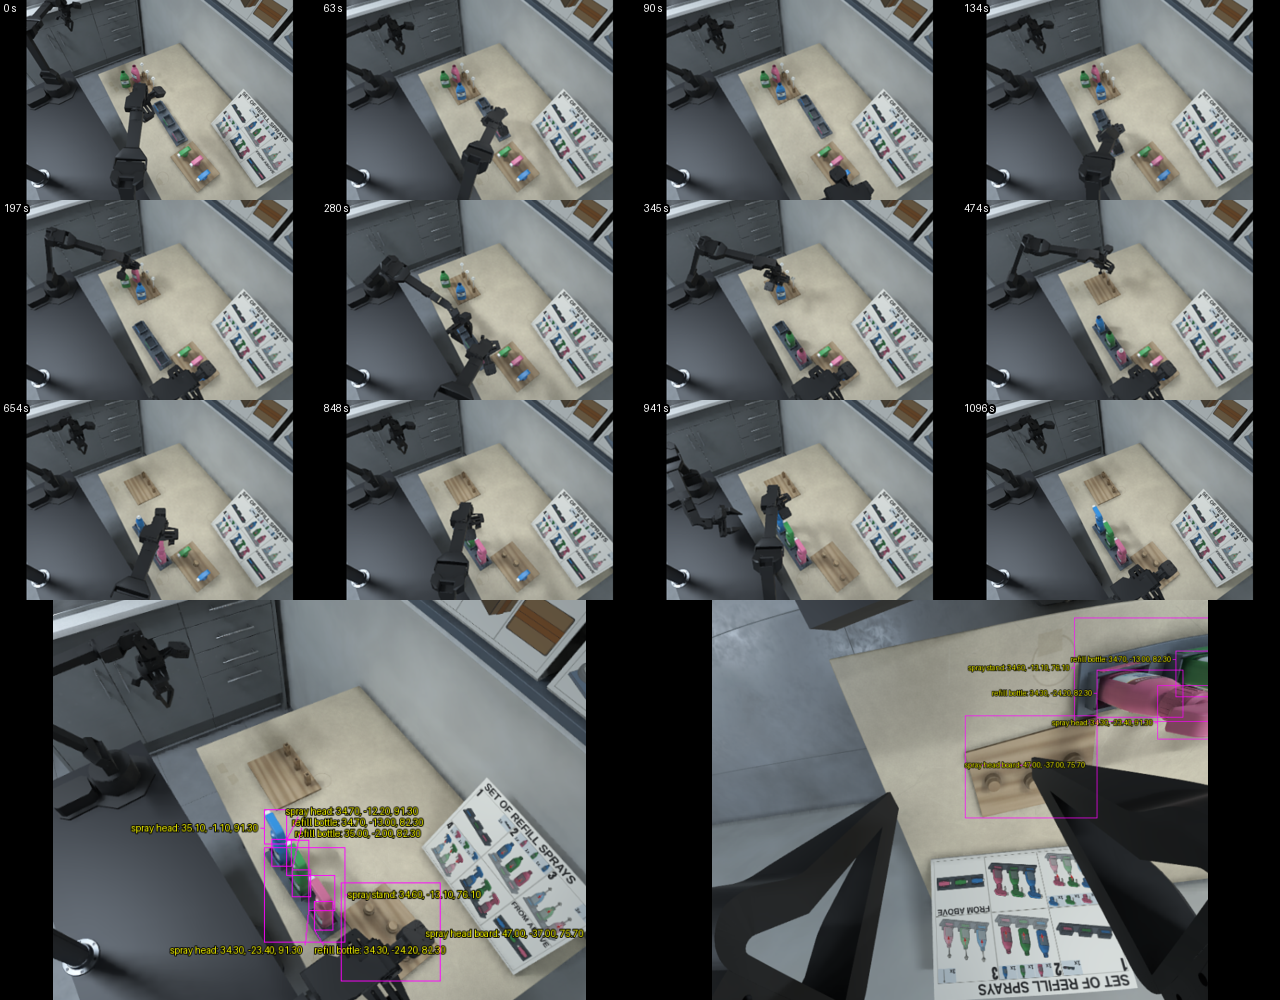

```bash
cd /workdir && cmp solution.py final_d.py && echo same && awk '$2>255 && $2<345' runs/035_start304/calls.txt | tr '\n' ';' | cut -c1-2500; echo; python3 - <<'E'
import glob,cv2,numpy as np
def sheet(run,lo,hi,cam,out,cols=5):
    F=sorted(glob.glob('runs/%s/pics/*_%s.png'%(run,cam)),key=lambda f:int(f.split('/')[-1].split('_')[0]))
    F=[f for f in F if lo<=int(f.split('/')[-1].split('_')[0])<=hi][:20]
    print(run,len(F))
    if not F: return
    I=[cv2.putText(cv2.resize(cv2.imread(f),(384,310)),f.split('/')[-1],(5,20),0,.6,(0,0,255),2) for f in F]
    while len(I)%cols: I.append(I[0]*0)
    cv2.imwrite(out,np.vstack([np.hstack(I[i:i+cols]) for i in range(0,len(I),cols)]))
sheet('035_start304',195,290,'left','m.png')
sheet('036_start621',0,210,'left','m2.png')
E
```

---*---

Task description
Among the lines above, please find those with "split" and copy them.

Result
    F=sorted(glob.glob('runs/%s/pics/*_%s.png'%(run,cam)),key=lambda f:int(f.split('/')[-1].split('_')[0]))
    F=[f for f in F if lo<=int(f.split('/')[-1].split('_')[0])<=hi][:20]
    I=[cv2.putText(cv2.resize(cv2.imread(f),(384,310)),f.split('/')[-1],(5,20),0,.6,(0,0,255),2) for f in F]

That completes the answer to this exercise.